Sejak Deng Xiaoping meluncurkan era 'reformasi dan keterbukaan' 40 tahun silam, Partai Komunis China kian tergantung kepada perusahaan-perusahaan swasta dalam hal pertumbuhan ekonomi, penciptaan lapangan kerja dan pemasukan pajak. Namun sejak Xi Jinping berkuasa, kontrol pemerintah terhadap swasta semakin besar sampai tak jarang memicu penumpasan terhadap aktor-aktor swasta yang dianggap sudah kebablasan. Jack Ma sendiri bukan yang pertama.
Sepertinya ada semacam konsensus di China bahwa silakan mengumpulkan kekayaan sebanyak mungkin, tetapi begitu keluar dari garis partai, maka semua keistimewaan itu hilang. Ini pula yang menimpa Jack Ma yang sebelum menghilang, selalu mendapatkan sanjungan dari otoritas bahkan dianggap role model.
Namun sejumlah media massa Barat seperti CNN menyebut Jack Ma terlalu besar untuk didiamkan. Saat ini saja ada 700 juga pengguna aktif layanan bisnis Alibaba, termasuk fintech-nya.
Kalaupun terbungkamkan, mungkin Jack Ma-Jack Ma lain bisa bermunculan di masa mendatang sebagaimana juga Jack Ma yang bukan orang pertama di China yang dibungkam otoritas.
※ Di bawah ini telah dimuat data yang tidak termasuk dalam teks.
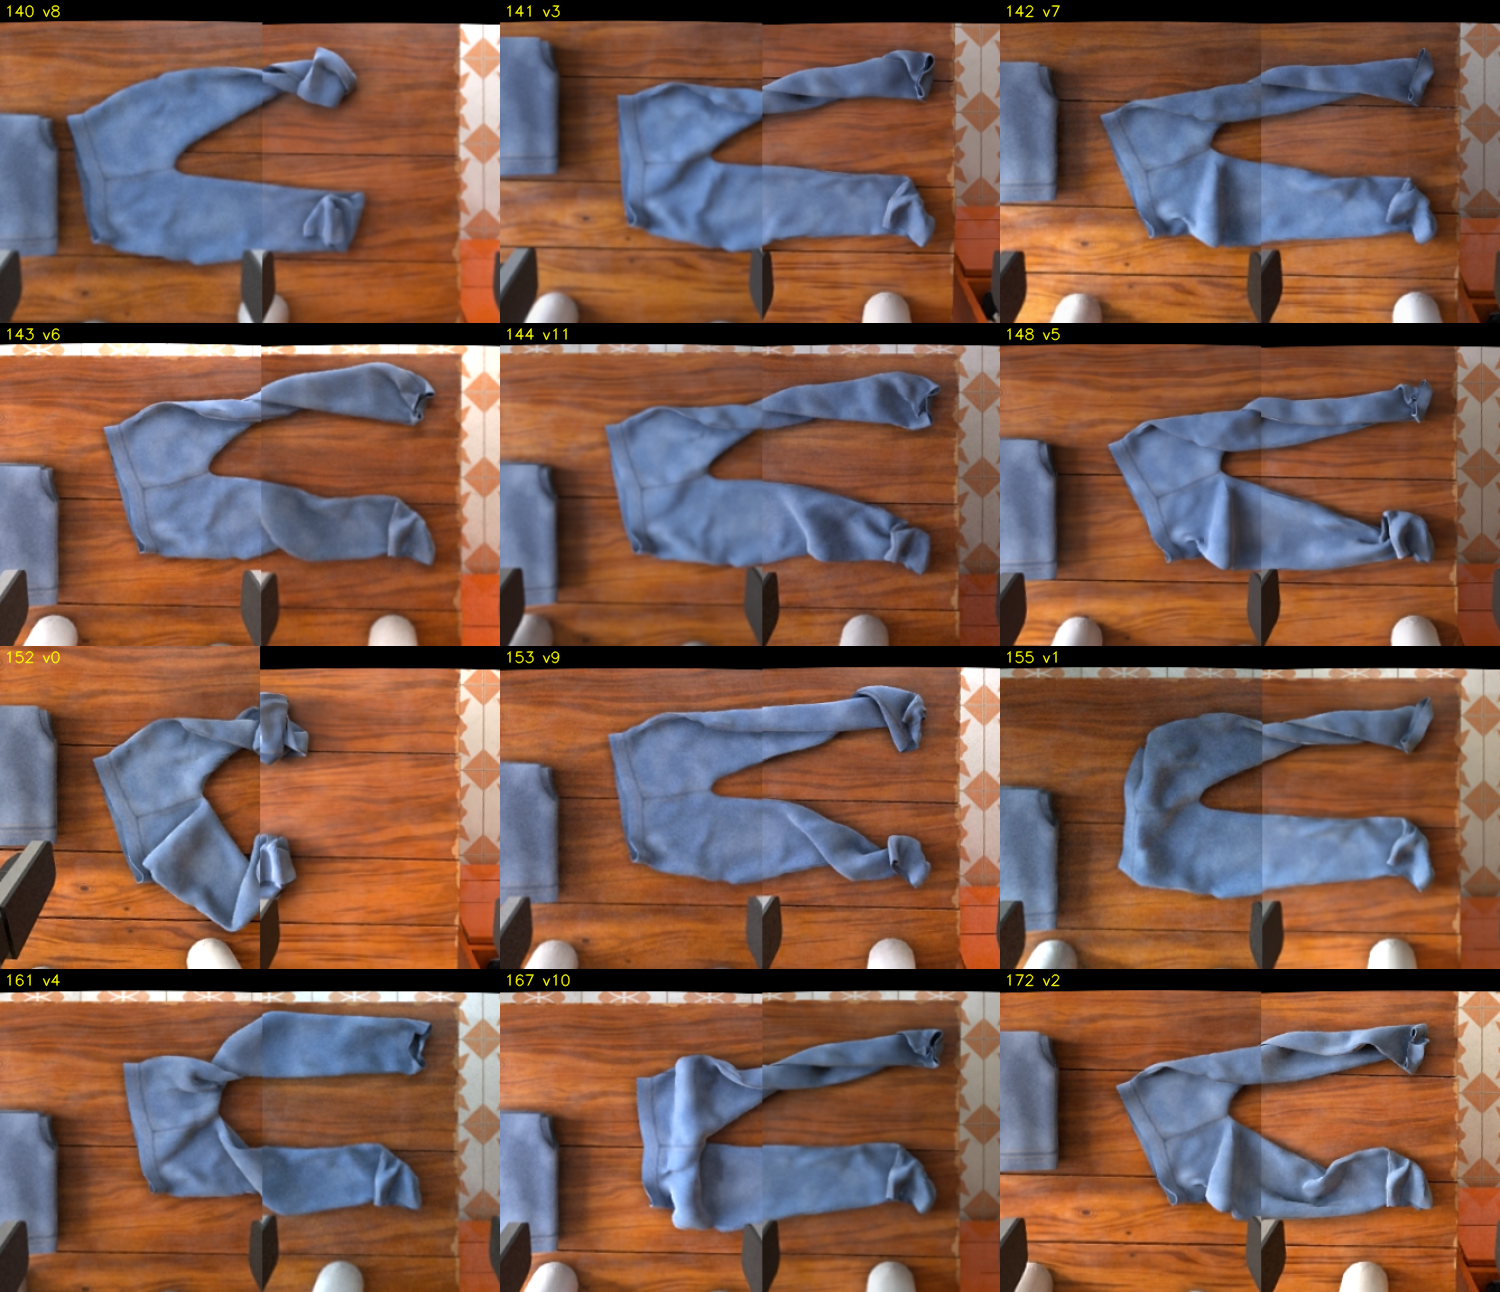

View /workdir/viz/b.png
Pengusaha dan investor Guo Guangchang dan mantan taipan real estate Ren Zhiqiang adalah dua dari sekian tokoh terkenal China lainnya sebelum Jack Ma yang pernah mendadak hilang namun kemudian muncul kembali.
Di atas itu semua, insiden Jack Ma kian menebalkan kesan kapitalisme dan liberalisme yang berpijak pasar bebas memang tengah berlaku di China, walaupun baru pada matra ekonomi, sekalipun sejumlah pakar seperti Amy Chua dalam bukunya “World on Fire” terbitan 2004 menilai China sebenarnya sudah melakukan semacam reformasi politik dengan memberlakukan pemilu semi terbuka pada tingkat desa.